Materials and methods

Participants and paradigm description

One session of resting-state fMRI data was collected from 28 healthy and 28 schizophrenic patients. Participants gave written, informed, Hartford hospital and Yale IRB approved consent at the Institute of Living and were compensated for their participation. Schizophrenia was diagnosed according to the DSM-IV TR criteria on the basis of a structured clinical interview (SCID) (First et al., 1995) administered by a research nurse and review of the medical file. Exclusion criteria included any participants with auditory or visual impairment, mental retardation (full scale IQ < 70), traumatic brain injury with loss of consciousness greater than 15 min, presence or history of any central neurological illness and a positive urine pregnancy test. Participants were also excluded if they met criteria for alcohol or drug dependence within the past 6 months or produced a positive (assessed by urine toxicology screen on the day of scanning). Although patients were slightly older than controls (SZ age = 39.7 ± 10.1; HC age = 36.5 ± 11.3), the difference was not statistically significant (two sample t-test p-value: 0.27). All but three patients and one control were right handed. Healthy participants were free of any DSM-IV TR Axis I disorder (SCID) or psychotropic medication and had no first-degree relatives with a psychotic illness.

Image acquisition

Scans were acquired at the Olin Neuropsychiatry Research Center at the Institute of Living/Hartford Hospital on a Siemens Allegra 3T dedicated head scanner equipped with 40 mT/m gradients and a standard quadrature head coil. The transaxial functional scans were acquired using gradient-echo echo-planar-imaging with the following parameters (repeat time (TR) = 1.50 s, echo time (TE) = 27 ms, field of view = 24 cm, acquisition matrix = 64 × 64, flip angle = 70°, voxel size = 3.75 × 3.75 × 4 mm3, slice thickness = 4 mm, gap = 1 mm, 29 slices, ascending acquisition). Six “dummy” scans were performed at the beginning to allow for longitudinal equilibrium, after which the paradigm was automatically triggered to start by the scanner.
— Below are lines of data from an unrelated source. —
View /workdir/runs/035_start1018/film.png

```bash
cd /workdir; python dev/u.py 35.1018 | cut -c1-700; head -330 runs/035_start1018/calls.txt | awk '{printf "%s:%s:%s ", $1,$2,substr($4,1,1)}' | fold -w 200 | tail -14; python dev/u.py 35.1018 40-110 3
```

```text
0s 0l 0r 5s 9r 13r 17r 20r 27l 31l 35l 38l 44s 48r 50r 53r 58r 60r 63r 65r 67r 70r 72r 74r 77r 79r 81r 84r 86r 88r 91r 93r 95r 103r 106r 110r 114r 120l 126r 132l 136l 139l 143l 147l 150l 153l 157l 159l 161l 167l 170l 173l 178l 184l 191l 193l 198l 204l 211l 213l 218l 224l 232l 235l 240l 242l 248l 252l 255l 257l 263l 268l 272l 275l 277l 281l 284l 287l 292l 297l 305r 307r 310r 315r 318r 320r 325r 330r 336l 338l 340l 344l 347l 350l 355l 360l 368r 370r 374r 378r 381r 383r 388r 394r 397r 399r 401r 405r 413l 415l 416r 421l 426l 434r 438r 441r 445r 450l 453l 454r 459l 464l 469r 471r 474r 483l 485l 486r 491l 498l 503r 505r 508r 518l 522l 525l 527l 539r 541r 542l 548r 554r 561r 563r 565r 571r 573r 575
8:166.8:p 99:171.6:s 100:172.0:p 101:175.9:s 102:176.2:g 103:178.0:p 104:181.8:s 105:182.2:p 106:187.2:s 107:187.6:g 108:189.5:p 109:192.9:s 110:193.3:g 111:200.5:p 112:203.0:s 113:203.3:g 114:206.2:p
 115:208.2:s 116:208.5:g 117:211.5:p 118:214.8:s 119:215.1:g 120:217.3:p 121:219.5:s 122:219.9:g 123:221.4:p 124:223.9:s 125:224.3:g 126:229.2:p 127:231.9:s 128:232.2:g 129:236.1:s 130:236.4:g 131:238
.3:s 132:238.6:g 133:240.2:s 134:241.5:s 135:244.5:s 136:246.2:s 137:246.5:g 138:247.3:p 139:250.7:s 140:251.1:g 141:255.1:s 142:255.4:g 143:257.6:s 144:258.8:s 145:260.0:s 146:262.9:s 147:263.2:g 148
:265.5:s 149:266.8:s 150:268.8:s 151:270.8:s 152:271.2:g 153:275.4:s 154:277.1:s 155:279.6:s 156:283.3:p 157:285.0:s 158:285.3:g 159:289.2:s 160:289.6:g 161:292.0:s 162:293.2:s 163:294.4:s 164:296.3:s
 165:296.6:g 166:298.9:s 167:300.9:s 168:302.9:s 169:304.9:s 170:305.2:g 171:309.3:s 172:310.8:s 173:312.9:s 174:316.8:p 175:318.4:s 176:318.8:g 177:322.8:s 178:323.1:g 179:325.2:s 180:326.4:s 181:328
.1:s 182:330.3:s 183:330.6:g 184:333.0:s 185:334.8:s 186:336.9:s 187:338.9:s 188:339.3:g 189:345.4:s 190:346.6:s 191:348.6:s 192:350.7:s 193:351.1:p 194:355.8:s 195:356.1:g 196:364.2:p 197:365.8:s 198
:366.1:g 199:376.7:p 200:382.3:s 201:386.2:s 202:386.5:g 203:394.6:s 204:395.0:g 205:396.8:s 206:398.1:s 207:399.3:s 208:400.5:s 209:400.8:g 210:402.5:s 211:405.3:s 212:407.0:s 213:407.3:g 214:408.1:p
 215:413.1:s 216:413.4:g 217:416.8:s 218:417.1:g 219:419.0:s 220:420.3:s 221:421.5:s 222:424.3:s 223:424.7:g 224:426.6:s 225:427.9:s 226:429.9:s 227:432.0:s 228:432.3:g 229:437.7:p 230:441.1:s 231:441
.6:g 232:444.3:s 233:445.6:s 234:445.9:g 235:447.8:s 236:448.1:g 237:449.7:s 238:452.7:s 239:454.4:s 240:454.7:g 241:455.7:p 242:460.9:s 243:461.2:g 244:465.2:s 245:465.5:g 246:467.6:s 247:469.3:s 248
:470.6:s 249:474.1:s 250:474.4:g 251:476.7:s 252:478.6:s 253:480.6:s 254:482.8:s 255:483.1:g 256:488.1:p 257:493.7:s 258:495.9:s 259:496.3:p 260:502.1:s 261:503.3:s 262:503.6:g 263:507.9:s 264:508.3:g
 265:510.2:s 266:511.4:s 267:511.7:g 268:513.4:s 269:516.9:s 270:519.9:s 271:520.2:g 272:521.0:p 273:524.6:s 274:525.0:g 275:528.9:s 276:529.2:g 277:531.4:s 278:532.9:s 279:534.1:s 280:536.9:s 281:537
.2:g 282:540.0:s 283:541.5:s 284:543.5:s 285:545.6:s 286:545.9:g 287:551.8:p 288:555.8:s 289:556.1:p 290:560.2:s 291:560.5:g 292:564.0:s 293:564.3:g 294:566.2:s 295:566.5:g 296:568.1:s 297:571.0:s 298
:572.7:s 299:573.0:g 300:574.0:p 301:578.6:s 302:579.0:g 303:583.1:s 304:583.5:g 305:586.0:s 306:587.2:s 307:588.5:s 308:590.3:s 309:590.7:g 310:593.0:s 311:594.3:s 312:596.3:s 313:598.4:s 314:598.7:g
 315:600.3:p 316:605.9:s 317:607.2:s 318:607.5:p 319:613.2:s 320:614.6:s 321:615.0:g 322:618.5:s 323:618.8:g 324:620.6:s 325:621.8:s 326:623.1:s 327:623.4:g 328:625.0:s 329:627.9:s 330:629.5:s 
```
The resting state scan consisted of one 5 min run.

Proposed approach

The block diagram in Figure 1 shows our approach. We divided the data into separate training (16 healthy subjects + 16 patients) and testing (12 healthy subjects + 12 patients) randomly. The raw fMRI data was first preprocessed. Then the training data were analyzed with group ICA. Subject specific SMs and time-courses were computed using back reconstruction. Next, FNC analysis was performed on the subject specific ICA time-courses. FNC was calculated between each pair of selected components.
Figure 1

The proposed approach. The pink blocks on the top show the feature extraction steps. The statistical analysis box (green) is not part of the classification approach. The light green blocks describe the classification stage. Orange clouds indicate the corresponding figures and tables in the Results section.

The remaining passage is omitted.